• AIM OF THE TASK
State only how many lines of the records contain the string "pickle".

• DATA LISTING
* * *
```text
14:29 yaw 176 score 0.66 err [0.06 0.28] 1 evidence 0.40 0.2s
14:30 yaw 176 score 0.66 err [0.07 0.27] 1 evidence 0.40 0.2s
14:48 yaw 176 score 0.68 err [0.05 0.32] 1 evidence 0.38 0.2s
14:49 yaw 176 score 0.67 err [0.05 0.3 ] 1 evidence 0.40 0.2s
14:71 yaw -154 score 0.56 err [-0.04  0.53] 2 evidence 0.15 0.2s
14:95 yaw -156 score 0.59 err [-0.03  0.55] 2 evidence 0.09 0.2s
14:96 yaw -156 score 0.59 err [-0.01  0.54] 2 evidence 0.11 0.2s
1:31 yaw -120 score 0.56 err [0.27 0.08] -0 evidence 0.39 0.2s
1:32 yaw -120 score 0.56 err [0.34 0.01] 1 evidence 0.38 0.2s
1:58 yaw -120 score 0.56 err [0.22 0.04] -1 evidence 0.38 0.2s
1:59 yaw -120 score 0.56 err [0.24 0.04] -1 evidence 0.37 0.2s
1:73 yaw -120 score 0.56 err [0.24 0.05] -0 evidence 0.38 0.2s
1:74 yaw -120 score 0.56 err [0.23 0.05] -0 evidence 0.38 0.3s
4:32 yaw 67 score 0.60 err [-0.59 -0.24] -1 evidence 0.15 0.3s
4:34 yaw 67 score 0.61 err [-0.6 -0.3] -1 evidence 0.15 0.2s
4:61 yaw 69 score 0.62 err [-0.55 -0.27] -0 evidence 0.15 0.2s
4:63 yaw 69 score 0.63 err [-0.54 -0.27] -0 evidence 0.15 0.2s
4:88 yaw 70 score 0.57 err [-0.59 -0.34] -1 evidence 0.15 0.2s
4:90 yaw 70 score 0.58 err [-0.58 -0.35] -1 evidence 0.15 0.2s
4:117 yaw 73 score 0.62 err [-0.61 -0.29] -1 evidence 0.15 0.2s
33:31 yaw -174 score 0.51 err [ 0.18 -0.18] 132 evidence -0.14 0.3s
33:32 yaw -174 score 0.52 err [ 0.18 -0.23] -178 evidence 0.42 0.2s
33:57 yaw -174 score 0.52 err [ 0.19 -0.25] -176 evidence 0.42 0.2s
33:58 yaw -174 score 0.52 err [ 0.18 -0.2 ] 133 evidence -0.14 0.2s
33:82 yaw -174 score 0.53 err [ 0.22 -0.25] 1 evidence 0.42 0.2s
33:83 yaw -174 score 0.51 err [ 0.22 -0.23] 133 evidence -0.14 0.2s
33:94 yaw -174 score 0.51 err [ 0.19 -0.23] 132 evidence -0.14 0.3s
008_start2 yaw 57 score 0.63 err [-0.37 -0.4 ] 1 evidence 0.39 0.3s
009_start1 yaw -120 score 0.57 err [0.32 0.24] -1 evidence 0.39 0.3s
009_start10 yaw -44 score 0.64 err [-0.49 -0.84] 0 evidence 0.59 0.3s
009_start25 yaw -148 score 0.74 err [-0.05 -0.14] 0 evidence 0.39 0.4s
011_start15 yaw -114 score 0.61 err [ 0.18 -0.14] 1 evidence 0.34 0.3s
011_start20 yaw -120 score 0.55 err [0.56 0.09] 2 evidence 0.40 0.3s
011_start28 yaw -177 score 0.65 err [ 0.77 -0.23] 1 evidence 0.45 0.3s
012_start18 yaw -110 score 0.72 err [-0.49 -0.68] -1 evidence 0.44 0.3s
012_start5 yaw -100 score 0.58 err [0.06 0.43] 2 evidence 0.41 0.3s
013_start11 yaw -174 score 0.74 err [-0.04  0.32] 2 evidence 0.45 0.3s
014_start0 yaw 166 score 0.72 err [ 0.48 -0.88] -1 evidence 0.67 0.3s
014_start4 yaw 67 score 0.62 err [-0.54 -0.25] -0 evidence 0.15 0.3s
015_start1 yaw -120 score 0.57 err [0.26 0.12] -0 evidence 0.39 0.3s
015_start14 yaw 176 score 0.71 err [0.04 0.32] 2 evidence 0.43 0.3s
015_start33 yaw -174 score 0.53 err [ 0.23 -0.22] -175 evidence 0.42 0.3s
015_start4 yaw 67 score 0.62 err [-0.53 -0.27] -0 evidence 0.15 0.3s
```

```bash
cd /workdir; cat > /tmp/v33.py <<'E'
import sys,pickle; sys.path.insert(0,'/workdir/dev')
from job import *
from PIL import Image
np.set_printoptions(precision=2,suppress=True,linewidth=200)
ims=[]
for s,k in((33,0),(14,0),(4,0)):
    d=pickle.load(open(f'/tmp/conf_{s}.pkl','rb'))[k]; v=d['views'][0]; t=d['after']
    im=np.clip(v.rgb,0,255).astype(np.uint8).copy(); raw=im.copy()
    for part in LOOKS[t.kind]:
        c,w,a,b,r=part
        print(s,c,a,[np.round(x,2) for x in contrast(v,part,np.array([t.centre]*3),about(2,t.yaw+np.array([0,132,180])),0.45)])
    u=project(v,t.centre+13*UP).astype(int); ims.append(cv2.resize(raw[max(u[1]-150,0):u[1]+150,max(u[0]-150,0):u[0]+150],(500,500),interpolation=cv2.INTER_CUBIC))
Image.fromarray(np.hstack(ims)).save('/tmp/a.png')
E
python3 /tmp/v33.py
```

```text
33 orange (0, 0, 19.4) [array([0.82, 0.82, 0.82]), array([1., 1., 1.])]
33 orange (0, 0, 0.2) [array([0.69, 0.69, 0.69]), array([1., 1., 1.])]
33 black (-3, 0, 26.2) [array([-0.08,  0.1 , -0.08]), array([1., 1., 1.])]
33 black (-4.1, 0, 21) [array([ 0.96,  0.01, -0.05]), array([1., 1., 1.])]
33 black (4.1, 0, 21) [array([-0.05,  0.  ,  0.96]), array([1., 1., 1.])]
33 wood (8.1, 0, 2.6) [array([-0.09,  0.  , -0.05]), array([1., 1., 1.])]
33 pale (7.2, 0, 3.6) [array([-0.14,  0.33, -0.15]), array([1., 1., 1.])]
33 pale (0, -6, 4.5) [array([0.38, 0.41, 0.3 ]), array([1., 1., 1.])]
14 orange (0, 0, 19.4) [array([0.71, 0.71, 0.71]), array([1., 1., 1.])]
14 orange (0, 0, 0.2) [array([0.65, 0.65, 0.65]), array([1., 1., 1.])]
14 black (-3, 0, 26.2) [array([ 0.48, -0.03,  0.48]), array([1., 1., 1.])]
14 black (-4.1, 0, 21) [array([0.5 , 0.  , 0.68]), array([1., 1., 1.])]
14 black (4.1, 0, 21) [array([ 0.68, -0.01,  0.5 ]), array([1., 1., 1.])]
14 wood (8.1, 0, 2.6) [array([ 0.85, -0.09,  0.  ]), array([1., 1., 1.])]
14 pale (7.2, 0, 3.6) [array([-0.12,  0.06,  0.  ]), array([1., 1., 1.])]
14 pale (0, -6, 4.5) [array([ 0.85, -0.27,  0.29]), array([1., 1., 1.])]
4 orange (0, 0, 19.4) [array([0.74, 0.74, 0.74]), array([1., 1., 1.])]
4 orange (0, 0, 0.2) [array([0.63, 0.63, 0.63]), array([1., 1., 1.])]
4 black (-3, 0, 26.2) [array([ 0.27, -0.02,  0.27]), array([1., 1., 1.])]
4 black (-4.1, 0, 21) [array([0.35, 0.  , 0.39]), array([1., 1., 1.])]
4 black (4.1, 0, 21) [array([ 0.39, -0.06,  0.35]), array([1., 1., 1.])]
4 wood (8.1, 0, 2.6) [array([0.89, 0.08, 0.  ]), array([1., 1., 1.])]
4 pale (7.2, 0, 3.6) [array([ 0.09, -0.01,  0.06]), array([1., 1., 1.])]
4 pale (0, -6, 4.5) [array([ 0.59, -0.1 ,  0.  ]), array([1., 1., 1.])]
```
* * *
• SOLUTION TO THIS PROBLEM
2